Monday, May. 12, 1980

The Value of Proximity

By Hugh Sidey

It all began in 1953 on the third floor of the Executive Office Building across the street from the White House and for the most part out of sight and sound of the President. The first National Security Adviser was a kind of aide-de-camp to Ike, more clerk than policy planner. But the next thing we knew, he had moved across the street and was in the White House basement, close to the President's communications center, a lope or two from John Kennedy's ear. When we woke up a few months after Nixon's Inaugural, the adviser, in the shape of Henry Kissinger, had claimed the best office in the West Wing at the President's own level. It was a measure of the enlarging role.

From almost every corner last week, Ed Muskie was warned about the problem that Zbigniew Brzezinski, Carter's National Security Adviser, would create for him. If it wasn't Brzezinski himself, it was that damnable job that kept getting in the way of Secretaries of State. Unless, of course, like Kissinger, one controlled both jobs.

Kissinger himself sent private word that Muskie must establish and hold a very special relationship with the President or the Secretary would falter as an architect of U.S. foreign policy. That relationship, Kissinger suggested, might demand such a simple thing as making sure that Muskie saw the President every morning before Brzezinski was allowed into the office. The Secretary of State, not the NSC aide, should set the direction and tone of the day's doings in the world. "That means Muskie had better arrange an appointment at 5:32 a.m. when Carter is in his shower," suggested one wag familiar with the energy and ambition of Brzezinski.

Dean Rusk, Secretary of State from 1961 to '69, wrote to the Senate Foreign Relations Committee in March, suggesting that the NSC adviser should not have the power to negotiate, nor should he have a press secretary running around town promoting the fellow's personality and position. "The Assistant for National Security Affairs should not attempt to organize his office as a mini-foreign office," Rusk wrote.

No real rules can be written for the relationship among President, Secretary and the NSC adviser in this era of power by personality. The central figure, as always, is the President. For instance, McGeorge Bundy, National Security Adviser from 1961 to '66, was a forceful intellect, but he never shouldered Rusk aside. The reason was John Kennedy, a man who studied world events and the shifts of power and had seasoned views of America's role. Lyndon Johnson, the domestic impresario, was less certain. He needed help and turned to Rusk, Robert McNamara, his Defense Secretary, and Walt Rostow, his NSC adviser. The value of being physically close to the President was fully realized in those years. L.B.J. was profoundly influenced by the fact that Rostow was always close by. Visitors being harangued by Johnson in the dead of night were often astounded when L.B.J. would mash one of his numerous signal buttons and Rostow would materialize out of the darkened corridors.

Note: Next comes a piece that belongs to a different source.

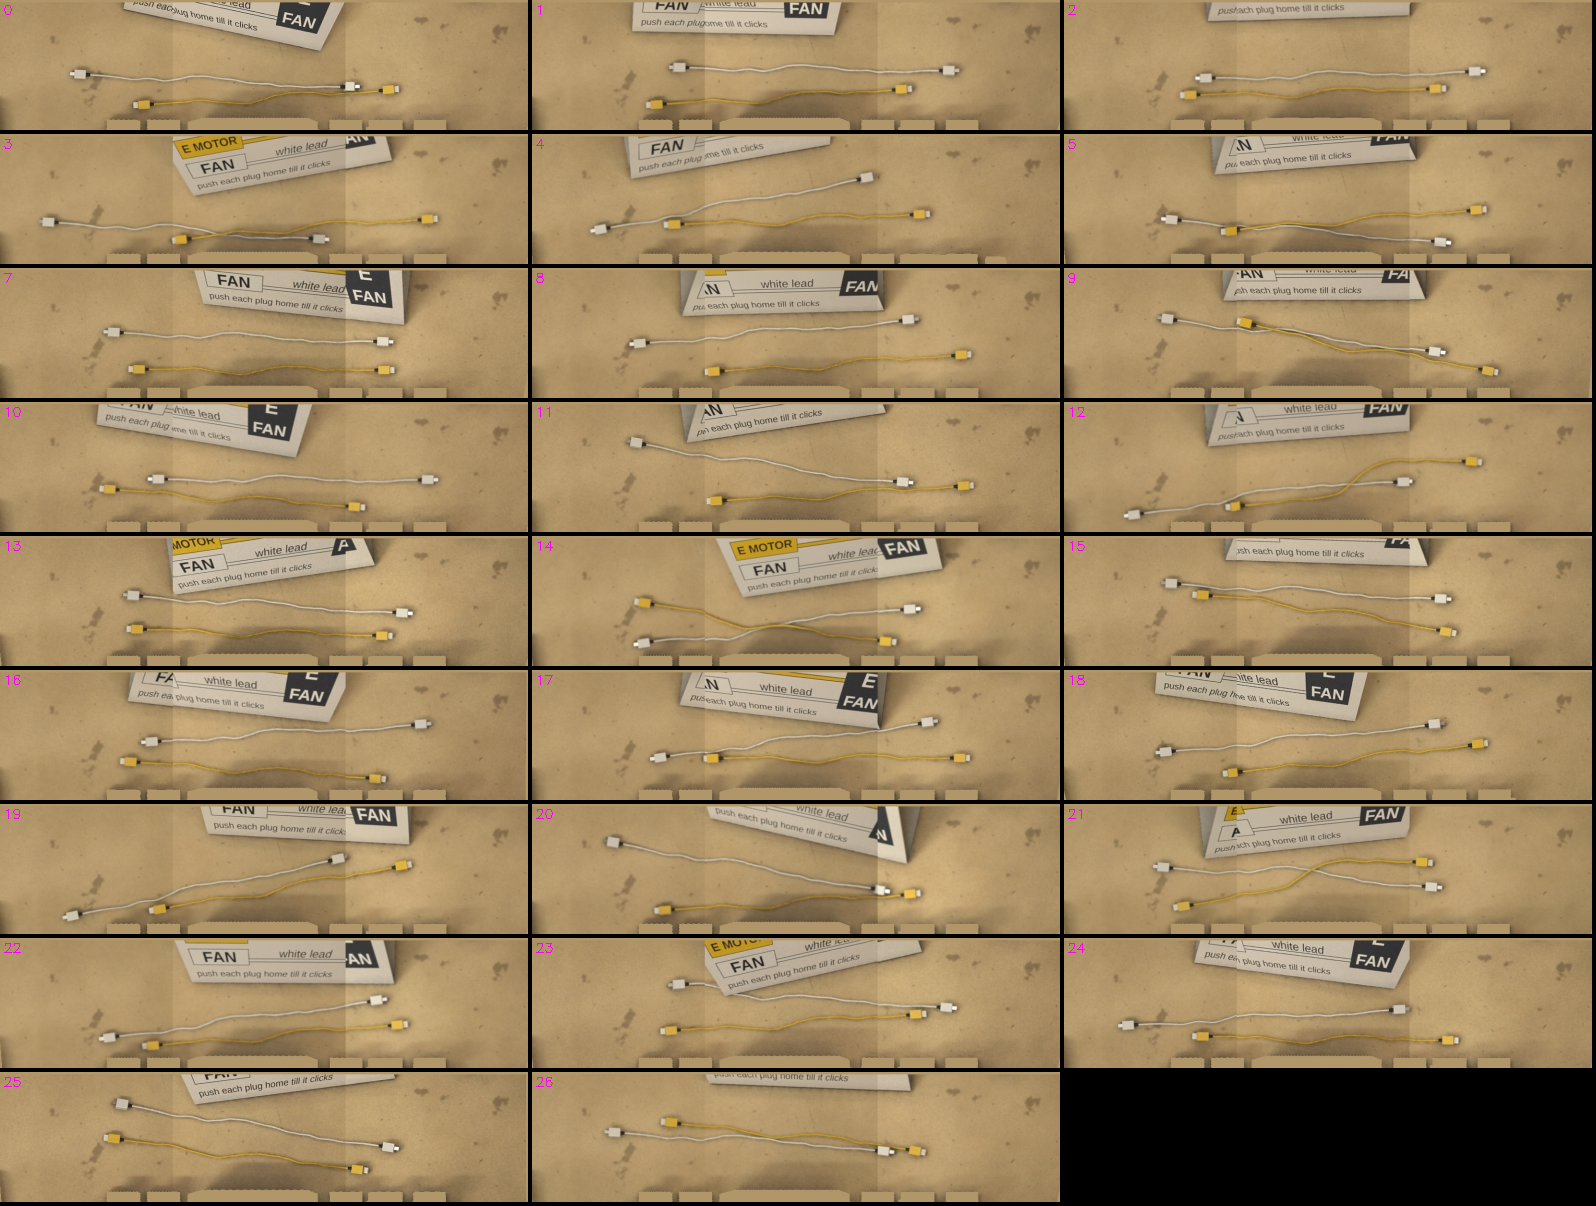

Nixon and Kissinger fitted like hand in glove. Nixon held the power but detested the details. Kissinger knew that a collection of details makes power of its own. He was an avid collector. Nixon set the compass for American policy. Distrusting the State Department, he made Kissinger his field commander, a job Kissinger eagerly filled before moving on to become Secretary of State himself.

Carter's ignorance, inexperience and uncertainty about foreign affairs created the atmosphere for the Vance tragedy, the Muskie ascendancy and the new doubts about Brzezinski and his job. Not only was Carter unknowing about what to do in the world, but his contacts were so limited in the field of national security that he was uncertain where to turn. The man down the hall was the one who saw Carter first in the morning, before lunch and often at night. Brzezinski was an articulate and knowledgeable force, and he gave the White House a tilt that frustrated and thwarted Cy Vance. Ed Muskie's operational problem in the end will lie with Jimmy Carter, not with Brzezinski or his job.